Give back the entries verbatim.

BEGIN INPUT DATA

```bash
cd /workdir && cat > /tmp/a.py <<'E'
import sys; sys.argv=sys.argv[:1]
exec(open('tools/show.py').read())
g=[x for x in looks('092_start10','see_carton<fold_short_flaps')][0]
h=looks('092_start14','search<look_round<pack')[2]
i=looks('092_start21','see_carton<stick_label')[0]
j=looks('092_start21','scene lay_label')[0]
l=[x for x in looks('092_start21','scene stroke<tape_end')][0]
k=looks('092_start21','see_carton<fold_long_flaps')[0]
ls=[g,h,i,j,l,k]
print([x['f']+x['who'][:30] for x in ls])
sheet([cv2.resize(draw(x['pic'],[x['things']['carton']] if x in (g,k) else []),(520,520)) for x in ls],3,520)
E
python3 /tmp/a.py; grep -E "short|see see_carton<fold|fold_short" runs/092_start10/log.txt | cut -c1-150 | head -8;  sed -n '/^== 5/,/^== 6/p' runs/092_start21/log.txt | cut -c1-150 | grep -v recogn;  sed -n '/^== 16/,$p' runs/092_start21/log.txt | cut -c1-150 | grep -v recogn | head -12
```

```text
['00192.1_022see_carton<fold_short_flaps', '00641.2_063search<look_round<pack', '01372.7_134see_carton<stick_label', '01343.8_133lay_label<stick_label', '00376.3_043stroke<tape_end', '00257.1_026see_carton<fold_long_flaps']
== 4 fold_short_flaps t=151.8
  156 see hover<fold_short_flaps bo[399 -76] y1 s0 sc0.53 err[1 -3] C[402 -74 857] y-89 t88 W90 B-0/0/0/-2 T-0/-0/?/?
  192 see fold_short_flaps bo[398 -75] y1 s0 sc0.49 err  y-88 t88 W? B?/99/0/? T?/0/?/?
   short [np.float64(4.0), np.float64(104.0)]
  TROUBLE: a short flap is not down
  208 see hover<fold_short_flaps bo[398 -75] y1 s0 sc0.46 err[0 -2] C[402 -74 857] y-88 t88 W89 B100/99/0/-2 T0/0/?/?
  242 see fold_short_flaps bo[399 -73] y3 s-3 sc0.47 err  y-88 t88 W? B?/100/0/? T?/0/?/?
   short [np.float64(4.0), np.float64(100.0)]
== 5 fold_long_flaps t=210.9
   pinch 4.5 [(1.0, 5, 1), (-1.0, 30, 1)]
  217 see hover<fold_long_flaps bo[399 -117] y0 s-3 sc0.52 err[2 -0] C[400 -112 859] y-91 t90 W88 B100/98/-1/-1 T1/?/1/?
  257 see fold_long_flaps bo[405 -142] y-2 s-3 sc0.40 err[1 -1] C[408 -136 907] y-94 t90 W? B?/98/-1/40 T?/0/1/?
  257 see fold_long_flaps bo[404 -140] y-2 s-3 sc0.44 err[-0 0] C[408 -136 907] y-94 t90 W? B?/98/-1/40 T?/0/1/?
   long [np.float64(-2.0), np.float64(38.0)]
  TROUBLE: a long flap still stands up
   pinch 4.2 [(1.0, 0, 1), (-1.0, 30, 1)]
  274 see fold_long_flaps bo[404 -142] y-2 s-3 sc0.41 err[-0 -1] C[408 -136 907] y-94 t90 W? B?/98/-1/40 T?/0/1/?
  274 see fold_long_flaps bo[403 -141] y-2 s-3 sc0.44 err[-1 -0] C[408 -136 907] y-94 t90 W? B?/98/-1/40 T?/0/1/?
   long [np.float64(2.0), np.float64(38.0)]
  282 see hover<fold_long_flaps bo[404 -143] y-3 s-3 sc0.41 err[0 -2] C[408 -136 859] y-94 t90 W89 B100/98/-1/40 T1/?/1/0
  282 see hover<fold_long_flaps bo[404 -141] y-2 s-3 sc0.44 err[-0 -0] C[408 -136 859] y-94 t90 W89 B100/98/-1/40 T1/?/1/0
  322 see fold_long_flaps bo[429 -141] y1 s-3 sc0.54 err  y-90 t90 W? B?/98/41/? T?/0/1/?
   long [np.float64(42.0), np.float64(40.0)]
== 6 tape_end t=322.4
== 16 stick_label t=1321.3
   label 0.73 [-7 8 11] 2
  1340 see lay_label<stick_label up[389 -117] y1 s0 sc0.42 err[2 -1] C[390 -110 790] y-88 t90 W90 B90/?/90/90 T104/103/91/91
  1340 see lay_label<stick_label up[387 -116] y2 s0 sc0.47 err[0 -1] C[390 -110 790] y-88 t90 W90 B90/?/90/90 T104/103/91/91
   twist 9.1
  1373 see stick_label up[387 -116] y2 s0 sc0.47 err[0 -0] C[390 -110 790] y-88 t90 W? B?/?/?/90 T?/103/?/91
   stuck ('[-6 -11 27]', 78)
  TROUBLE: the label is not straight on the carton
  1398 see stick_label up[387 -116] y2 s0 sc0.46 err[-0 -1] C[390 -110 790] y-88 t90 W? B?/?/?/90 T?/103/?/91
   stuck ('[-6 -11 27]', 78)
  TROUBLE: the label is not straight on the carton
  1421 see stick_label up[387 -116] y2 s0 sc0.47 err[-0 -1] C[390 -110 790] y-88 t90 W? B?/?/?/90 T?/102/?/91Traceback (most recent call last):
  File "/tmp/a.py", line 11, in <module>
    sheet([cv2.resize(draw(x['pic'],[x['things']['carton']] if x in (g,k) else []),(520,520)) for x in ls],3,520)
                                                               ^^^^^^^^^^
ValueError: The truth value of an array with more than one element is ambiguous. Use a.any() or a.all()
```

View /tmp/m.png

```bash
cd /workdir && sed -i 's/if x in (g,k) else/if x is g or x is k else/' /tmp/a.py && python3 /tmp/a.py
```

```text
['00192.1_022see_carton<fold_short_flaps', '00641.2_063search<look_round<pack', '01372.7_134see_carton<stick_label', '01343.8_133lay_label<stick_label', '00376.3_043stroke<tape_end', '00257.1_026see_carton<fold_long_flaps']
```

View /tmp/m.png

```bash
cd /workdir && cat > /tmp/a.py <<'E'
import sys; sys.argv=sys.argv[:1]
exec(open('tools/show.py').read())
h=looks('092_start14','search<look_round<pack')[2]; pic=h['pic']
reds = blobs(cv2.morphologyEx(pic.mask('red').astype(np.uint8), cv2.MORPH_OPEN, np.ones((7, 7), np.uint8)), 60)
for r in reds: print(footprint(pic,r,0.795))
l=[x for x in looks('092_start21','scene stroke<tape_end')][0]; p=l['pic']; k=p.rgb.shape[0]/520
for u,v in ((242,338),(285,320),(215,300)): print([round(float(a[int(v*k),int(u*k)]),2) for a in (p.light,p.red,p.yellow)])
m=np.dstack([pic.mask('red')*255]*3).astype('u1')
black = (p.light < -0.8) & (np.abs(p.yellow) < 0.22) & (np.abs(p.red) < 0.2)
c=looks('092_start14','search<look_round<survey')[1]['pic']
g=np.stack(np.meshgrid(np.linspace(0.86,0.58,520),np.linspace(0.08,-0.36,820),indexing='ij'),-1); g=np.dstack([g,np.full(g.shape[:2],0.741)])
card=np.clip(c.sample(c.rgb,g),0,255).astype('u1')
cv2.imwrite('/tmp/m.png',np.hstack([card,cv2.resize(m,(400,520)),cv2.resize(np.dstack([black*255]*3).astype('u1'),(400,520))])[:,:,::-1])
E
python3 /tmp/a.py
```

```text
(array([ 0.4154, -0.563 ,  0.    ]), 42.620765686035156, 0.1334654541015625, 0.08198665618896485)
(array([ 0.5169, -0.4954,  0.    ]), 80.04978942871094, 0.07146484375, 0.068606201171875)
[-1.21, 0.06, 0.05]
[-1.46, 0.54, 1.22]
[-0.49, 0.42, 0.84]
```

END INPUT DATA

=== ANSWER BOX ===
```bash
cd /workdir && cat > /tmp/a.py <<'E'
import sys; sys.argv=sys.argv[:1]
exec(open('tools/show.py').read())
g=[x for x in looks('092_start10','see_carton<fold_short_flaps')][0]
h=looks('092_start14','search<look_round<pack')[2]
i=looks('092_start21','see_carton<stick_label')[0]
j=looks('092_start21','scene lay_label')[0]
l=[x for x in looks('092_start21','scene stroke<tape_end')][0]
k=looks('092_start21','see_carton<fold_long_flaps')[0]
ls=[g,h,i,j,l,k]
print([x['f']+x['who'][:30] for x in ls])
sheet([cv2.resize(draw(x['pic'],[x['things']['carton']] if x in (g,k) else []),(520,520)) for x in ls],3,520)
E
python3 /tmp/a.py; grep -E "short|see see_carton<fold|fold_short" runs/092_start10/log.txt | cut -c1-150 | head -8;  sed -n '/^== 5/,/^== 6/p' runs/092_start21/log.txt | cut -c1-150 | grep -v recogn;  sed -n '/^== 16/,$p' runs/092_start21/log.txt | cut -c1-150 | grep -v recogn | head -12
```

```text
['00192.1_022see_carton<fold_short_flaps', '00641.2_063search<look_round<pack', '01372.7_134see_carton<stick_label', '01343.8_133lay_label<stick_label', '00376.3_043stroke<tape_end', '00257.1_026see_carton<fold_long_flaps']
== 4 fold_short_flaps t=151.8
  156 see hover<fold_short_flaps bo[399 -76] y1 s0 sc0.53 err[1 -3] C[402 -74 857] y-89 t88 W90 B-0/0/0/-2 T-0/-0/?/?
  192 see fold_short_flaps bo[398 -75] y1 s0 sc0.49 err  y-88 t88 W? B?/99/0/? T?/0/?/?
   short [np.float64(4.0), np.float64(104.0)]
  TROUBLE: a short flap is not down
  208 see hover<fold_short_flaps bo[398 -75] y1 s0 sc0.46 err[0 -2] C[402 -74 857] y-88 t88 W89 B100/99/0/-2 T0/0/?/?
  242 see fold_short_flaps bo[399 -73] y3 s-3 sc0.47 err  y-88 t88 W? B?/100/0/? T?/0/?/?
   short [np.float64(4.0), np.float64(100.0)]
== 5 fold_long_flaps t=210.9
   pinch 4.5 [(1.0, 5, 1), (-1.0, 30, 1)]
  217 see hover<fold_long_flaps bo[399 -117] y0 s-3 sc0.52 err[2 -0] C[400 -112 859] y-91 t90 W88 B100/98/-1/-1 T1/?/1/?
  257 see fold_long_flaps bo[405 -142] y-2 s-3 sc0.40 err[1 -1] C[408 -136 907] y-94 t90 W? B?/98/-1/40 T?/0/1/?
  257 see fold_long_flaps bo[404 -140] y-2 s-3 sc0.44 err[-0 0] C[408 -136 907] y-94 t90 W? B?/98/-1/40 T?/0/1/?
   long [np.float64(-2.0), np.float64(38.0)]
  TROUBLE: a long flap still stands up
   pinch 4.2 [(1.0, 0, 1), (-1.0, 30, 1)]
  274 see fold_long_flaps bo[404 -142] y-2 s-3 sc0.41 err[-0 -1] C[408 -136 907] y-94 t90 W? B?/98/-1/40 T?/0/1/?
  274 see fold_long_flaps bo[403 -141] y-2 s-3 sc0.44 err[-1 -0] C[408 -136 907] y-94 t90 W? B?/98/-1/40 T?/0/1/?
   long [np.float64(2.0), np.float64(38.0)]
  282 see hover<fold_long_flaps bo[404 -143] y-3 s-3 sc0.41 err[0 -2] C[408 -136 859] y-94 t90 W89 B100/98/-1/40 T1/?/1/0
  282 see hover<fold_long_flaps bo[404 -141] y-2 s-3 sc0.44 err[-0 -0] C[408 -136 859] y-94 t90 W89 B100/98/-1/40 T1/?/1/0
  322 see fold_long_flaps bo[429 -141] y1 s-3 sc0.54 err  y-90 t90 W? B?/98/41/? T?/0/1/?
   long [np.float64(42.0), np.float64(40.0)]
== 6 tape_end t=322.4
== 16 stick_label t=1321.3
   label 0.73 [-7 8 11] 2
  1340 see lay_label<stick_label up[389 -117] y1 s0 sc0.42 err[2 -1] C[390 -110 790] y-88 t90 W90 B90/?/90/90 T104/103/91/91
  1340 see lay_label<stick_label up[387 -116] y2 s0 sc0.47 err[0 -1] C[390 -110 790] y-88 t90 W90 B90/?/90/90 T104/103/91/91
   twist 9.1
  1373 see stick_label up[387 -116] y2 s0 sc0.47 err[0 -0] C[390 -110 790] y-88 t90 W? B?/?/?/90 T?/103/?/91
   stuck ('[-6 -11 27]', 78)
  TROUBLE: the label is not straight on the carton
  1398 see stick_label up[387 -116] y2 s0 sc0.46 err[-0 -1] C[390 -110 790] y-88 t90 W? B?/?/?/90 T?/103/?/91
   stuck ('[-6 -11 27]', 78)
  TROUBLE: the label is not straight on the carton
  1421 see stick_label up[387 -116] y2 s0 sc0.47 err[-0 -1] C[390 -110 790] y-88 t90 W? B?/?/?/90 T?/102/?/91Traceback (most recent call last):
  File "/tmp/a.py", line 11, in <module>
    sheet([cv2.resize(draw(x['pic'],[x['things']['carton']] if x in (g,k) else []),(520,520)) for x in ls],3,520)
                                                               ^^^^^^^^^^
ValueError: The truth value of an array with more than one element is ambiguous. Use a.any() or a.all()
```

View /tmp/m.png

```bash
cd /workdir && sed -i 's/if x in (g,k) else/if x is g or x is k else/' /tmp/a.py && python3 /tmp/a.py
```

```text
['00192.1_022see_carton<fold_short_flaps', '00641.2_063search<look_round<pack', '01372.7_134see_carton<stick_label', '01343.8_133lay_label<stick_label', '00376.3_043stroke<tape_end', '00257.1_026see_carton<fold_long_flaps']
```

View /tmp/m.png

```bash
cd /workdir && cat > /tmp/a.py <<'E'
import sys; sys.argv=sys.argv[:1]
exec(open('tools/show.py').read())
h=looks('092_start14','search<look_round<pack')[2]; pic=h['pic']
reds = blobs(cv2.morphologyEx(pic.mask('red').astype(np.uint8), cv2.MORPH_OPEN, np.ones((7, 7), np.uint8)), 60)
for r in reds: print(footprint(pic,r,0.795))
l=[x for x in looks('092_start21','scene stroke<tape_end')][0]; p=l['pic']; k=p.rgb.shape[0]/520
for u,v in ((242,338),(285,320),(215,300)): print([round(float(a[int(v*k),int(u*k)]),2) for a in (p.light,p.red,p.yellow)])
m=np.dstack([pic.mask('red')*255]*3).astype('u1')
black = (p.light < -0.8) & (np.abs(p.yellow) < 0.22) & (np.abs(p.red) < 0.2)
c=looks('092_start14','search<look_round<survey')[1]['pic']
g=np.stack(np.meshgrid(np.linspace(0.86,0.58,520),np.linspace(0.08,-0.36,820),indexing='ij'),-1); g=np.dstack([g,np.full(g.shape[:2],0.741)])
card=np.clip(c.sample(c.rgb,g),0,255).astype('u1')
cv2.imwrite('/tmp/m.png',np.hstack([card,cv2.resize(m,(400,520)),cv2.resize(np.dstack([black*255]*3).astype('u1'),(400,520))])[:,:,::-1])
E
python3 /tmp/a.py
```

```text
(array([ 0.4154, -0.563 ,  0.    ]), 42.620765686035156, 0.1334654541015625, 0.08198665618896485)
(array([ 0.5169, -0.4954,  0.    ]), 80.04978942871094, 0.07146484375, 0.068606201171875)
[-1.21, 0.06, 0.05]
[-1.46, 0.54, 1.22]
[-0.49, 0.42, 0.84]
```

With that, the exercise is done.